Success Story

LESS is more for Penn State alumnus Birgitt Boschitsch

Birgitt Boschitsch is cleaning up the world. One toilet at a time. 

Boschitsch co-founded spotLESS Materials with Dr. Tak-Sing Wong based on a discovery made by her lab mate and fellow doctoral student, Jing Wang. Wang developed a liquid-entrenched smooth surface (LESS) coating that can be applied to glass, some metals, and ceramic to enable them to more efficiently repel water and dirt –subsequently making them easier to clean. 

The team worked to develop the bio-inspired material in Dr. Tak-Sing Wong’s Laboratory for Nature Inspired Engineering, housed within the Department of Mechanical Engineering and the Materials Research Institute at Penn State. Wong is also one of the company’s co-founders and serves as its chief technical officer.  

SpotLESS helps solve the real-world problem of repelling “sludge,” by using less water in places where water is like gold. And, while the coating can be applied to windows, windshields and other surfaces to more efficiently repel water and dirt, sanitation applications are getting a significant amount of attention because of the its potential benefit to humankind. 

Take, for example, toilets. SpotLESS dramatically reduces the amount of water needed to flush a conventional toilet – from six liters to three liters. That’s really important, especially if you’re in one of the world’s developing countries with limited sewage infrastructure. 

The coating is a two-step spray that can, for example, be applied to a ceramic toilet bowl within five minutes – using molecularly grafted polymers to build an extremely smooth and liquid-repellent foundation. The first spray dries into thin, hair-like structures so small they aren’t visible to the human eye.
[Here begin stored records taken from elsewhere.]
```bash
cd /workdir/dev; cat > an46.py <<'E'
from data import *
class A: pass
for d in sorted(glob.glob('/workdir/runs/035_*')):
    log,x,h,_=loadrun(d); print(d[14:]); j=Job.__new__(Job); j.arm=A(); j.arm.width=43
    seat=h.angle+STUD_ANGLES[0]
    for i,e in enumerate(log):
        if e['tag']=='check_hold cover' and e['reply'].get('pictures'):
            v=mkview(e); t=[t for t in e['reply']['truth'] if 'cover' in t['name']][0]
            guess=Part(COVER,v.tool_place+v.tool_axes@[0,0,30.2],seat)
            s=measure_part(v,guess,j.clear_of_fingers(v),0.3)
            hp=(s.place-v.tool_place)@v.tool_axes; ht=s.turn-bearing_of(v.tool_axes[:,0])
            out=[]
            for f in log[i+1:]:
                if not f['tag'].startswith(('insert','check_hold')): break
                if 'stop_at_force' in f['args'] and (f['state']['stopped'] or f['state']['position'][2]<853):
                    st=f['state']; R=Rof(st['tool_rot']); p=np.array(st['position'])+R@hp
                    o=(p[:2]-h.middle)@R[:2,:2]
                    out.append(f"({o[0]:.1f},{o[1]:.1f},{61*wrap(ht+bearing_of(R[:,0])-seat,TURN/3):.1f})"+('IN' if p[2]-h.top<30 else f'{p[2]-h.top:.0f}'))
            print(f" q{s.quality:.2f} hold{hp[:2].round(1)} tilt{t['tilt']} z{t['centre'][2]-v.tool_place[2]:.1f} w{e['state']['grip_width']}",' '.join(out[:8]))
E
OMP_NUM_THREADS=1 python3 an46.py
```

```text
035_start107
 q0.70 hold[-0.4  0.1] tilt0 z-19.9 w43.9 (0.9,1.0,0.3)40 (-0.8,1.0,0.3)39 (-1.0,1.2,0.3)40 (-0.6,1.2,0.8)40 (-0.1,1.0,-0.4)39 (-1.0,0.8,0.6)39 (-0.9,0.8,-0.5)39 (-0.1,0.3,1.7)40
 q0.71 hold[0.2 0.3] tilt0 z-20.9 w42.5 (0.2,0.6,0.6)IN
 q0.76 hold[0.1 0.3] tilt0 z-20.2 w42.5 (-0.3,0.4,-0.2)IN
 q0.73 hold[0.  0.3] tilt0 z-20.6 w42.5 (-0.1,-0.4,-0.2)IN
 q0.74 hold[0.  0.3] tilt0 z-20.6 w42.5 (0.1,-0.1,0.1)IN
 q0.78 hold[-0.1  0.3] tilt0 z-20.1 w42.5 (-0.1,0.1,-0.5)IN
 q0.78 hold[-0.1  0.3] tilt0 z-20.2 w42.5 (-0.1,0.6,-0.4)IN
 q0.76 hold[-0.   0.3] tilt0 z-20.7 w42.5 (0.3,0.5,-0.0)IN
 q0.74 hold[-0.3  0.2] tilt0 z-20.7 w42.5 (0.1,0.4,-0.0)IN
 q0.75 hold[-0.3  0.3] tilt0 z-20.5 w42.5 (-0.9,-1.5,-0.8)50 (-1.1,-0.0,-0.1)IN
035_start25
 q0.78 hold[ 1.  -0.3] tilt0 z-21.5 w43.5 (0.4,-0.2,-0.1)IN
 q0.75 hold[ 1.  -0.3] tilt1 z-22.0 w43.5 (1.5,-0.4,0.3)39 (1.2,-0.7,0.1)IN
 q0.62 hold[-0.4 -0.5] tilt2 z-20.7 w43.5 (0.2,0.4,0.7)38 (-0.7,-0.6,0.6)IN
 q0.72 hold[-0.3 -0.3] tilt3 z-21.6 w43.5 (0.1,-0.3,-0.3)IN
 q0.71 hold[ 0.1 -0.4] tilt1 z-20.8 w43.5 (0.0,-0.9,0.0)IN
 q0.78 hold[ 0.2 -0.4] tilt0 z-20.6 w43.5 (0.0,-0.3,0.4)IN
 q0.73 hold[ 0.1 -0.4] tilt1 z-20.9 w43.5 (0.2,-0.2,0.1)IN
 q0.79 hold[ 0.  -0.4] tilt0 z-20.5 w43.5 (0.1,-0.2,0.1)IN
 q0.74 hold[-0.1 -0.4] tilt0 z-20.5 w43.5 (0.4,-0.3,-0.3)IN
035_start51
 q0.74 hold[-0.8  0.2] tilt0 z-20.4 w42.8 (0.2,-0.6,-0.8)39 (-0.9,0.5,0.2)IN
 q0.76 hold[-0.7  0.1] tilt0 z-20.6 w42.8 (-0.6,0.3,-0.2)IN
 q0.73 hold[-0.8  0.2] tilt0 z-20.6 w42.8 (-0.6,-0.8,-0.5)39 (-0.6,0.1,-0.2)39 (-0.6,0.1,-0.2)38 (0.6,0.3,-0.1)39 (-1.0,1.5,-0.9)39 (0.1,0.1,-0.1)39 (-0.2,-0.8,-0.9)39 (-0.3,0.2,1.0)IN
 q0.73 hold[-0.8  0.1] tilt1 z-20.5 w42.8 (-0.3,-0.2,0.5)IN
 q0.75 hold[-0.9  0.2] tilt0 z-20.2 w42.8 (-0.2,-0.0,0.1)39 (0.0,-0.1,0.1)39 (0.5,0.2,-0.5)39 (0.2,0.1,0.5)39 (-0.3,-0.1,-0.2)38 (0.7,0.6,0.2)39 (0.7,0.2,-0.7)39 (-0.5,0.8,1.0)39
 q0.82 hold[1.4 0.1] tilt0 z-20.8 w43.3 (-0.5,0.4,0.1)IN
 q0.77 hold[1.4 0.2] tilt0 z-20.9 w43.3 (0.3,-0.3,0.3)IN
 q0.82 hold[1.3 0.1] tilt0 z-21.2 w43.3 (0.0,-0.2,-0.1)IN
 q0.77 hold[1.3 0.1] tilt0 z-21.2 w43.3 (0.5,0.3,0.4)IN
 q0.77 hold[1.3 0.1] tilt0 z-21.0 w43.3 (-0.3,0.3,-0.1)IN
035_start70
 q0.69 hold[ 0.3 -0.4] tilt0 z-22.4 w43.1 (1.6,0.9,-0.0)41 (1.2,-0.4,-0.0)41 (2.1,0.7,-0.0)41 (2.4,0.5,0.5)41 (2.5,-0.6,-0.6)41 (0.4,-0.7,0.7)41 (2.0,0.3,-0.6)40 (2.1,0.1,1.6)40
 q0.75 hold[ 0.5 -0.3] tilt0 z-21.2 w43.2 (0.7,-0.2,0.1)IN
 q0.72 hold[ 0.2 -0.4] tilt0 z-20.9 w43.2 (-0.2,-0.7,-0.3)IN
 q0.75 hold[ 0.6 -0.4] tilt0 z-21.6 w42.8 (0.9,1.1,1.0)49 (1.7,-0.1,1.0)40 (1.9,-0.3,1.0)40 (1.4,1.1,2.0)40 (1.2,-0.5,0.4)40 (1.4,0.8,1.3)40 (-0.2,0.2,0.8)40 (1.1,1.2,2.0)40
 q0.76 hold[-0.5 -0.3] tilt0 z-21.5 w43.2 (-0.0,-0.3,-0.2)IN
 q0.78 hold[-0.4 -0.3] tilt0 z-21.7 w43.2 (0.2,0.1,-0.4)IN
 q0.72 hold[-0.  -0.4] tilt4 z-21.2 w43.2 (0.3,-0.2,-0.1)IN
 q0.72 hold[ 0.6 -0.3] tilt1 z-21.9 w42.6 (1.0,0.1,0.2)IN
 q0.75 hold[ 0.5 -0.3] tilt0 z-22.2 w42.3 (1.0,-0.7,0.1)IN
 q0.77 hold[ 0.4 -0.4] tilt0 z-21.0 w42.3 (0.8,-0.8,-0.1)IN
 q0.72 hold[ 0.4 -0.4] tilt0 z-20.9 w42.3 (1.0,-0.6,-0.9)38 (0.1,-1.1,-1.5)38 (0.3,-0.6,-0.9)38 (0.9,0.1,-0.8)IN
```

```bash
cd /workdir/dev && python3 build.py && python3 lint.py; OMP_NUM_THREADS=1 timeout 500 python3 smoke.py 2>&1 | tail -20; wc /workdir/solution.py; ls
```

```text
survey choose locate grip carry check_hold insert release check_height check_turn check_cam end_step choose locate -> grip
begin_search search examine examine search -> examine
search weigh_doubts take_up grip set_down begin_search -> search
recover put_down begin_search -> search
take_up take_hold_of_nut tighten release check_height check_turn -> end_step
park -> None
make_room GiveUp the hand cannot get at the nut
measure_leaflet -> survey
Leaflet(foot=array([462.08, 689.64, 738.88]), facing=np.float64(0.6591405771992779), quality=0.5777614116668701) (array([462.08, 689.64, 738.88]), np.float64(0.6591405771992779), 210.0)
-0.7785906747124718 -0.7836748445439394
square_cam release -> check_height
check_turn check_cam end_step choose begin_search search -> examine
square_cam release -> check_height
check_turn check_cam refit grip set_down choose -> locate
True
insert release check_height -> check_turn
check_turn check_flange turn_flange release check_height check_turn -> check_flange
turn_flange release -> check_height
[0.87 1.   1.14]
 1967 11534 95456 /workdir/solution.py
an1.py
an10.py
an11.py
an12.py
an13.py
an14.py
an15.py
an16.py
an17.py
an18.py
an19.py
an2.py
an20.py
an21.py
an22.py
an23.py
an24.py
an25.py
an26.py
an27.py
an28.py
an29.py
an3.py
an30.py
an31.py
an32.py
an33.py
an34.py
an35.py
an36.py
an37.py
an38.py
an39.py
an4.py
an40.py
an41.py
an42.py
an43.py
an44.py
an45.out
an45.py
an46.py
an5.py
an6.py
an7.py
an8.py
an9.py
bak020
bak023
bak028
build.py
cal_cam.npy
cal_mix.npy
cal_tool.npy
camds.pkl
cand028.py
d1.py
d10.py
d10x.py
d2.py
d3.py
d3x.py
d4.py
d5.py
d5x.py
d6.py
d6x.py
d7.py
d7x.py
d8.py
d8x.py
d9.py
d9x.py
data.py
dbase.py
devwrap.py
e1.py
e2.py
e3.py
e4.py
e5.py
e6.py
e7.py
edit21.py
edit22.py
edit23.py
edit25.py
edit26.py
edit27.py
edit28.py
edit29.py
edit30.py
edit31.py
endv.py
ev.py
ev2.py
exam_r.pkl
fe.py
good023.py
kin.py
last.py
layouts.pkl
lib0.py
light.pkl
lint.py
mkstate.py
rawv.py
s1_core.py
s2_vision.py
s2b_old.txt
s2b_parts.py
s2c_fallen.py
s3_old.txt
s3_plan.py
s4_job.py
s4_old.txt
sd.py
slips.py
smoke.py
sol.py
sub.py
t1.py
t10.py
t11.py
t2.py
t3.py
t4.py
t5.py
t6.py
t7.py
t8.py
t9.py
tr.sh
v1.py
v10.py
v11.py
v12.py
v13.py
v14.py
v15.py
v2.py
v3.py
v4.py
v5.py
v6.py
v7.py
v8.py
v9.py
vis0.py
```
The second lubricant coats the “hairs,” making waste, water, and even bacteria slide off more easily. 

Boschitsch and her colleagues discovered that while most coatings repel liquid, they lack in their ability to repel sludge-like material. Boschitsch says, “By focusing on a coating that can repel human waste, we felt we could use the technology to improve our world, which is an important part of not only our company, but about the Penn State entrepreneurial commitment to doing good.” 

Her work is not going unnoticed. 

Boschitsch recently was named one of Forbes’ 30 Under 30 innovators for 2020, whichrecognizes the accomplishments of leaders across 20 industries, all under 30 years old. 

“It’s incredibly exciting to work with others to create a material that could have a positive and lasting human impact, and to be recognized for the hard work we have done is equally exciting,” she said. “We have a passion for addressing global challenges facing humanity and using technology for good.” 

Boschitsch earned her Ph.D. in Mechanical Engineering in 2018 from Penn State’s College of Engineering and today serves as principal investigator for ongoing projects at spotLESS, including the work on a Small Business Innovation Research grant from the National Science Foundation for sanitation applications, as well as a $150,000 contract with the Office of Naval Research 

Under her leadership, the spotLESS team placed third in the Rice Business Plan Competition and she successfully led her team through the San Francisco area-based Y-Combinator in 2019, which provided $150,000 in seed funding. 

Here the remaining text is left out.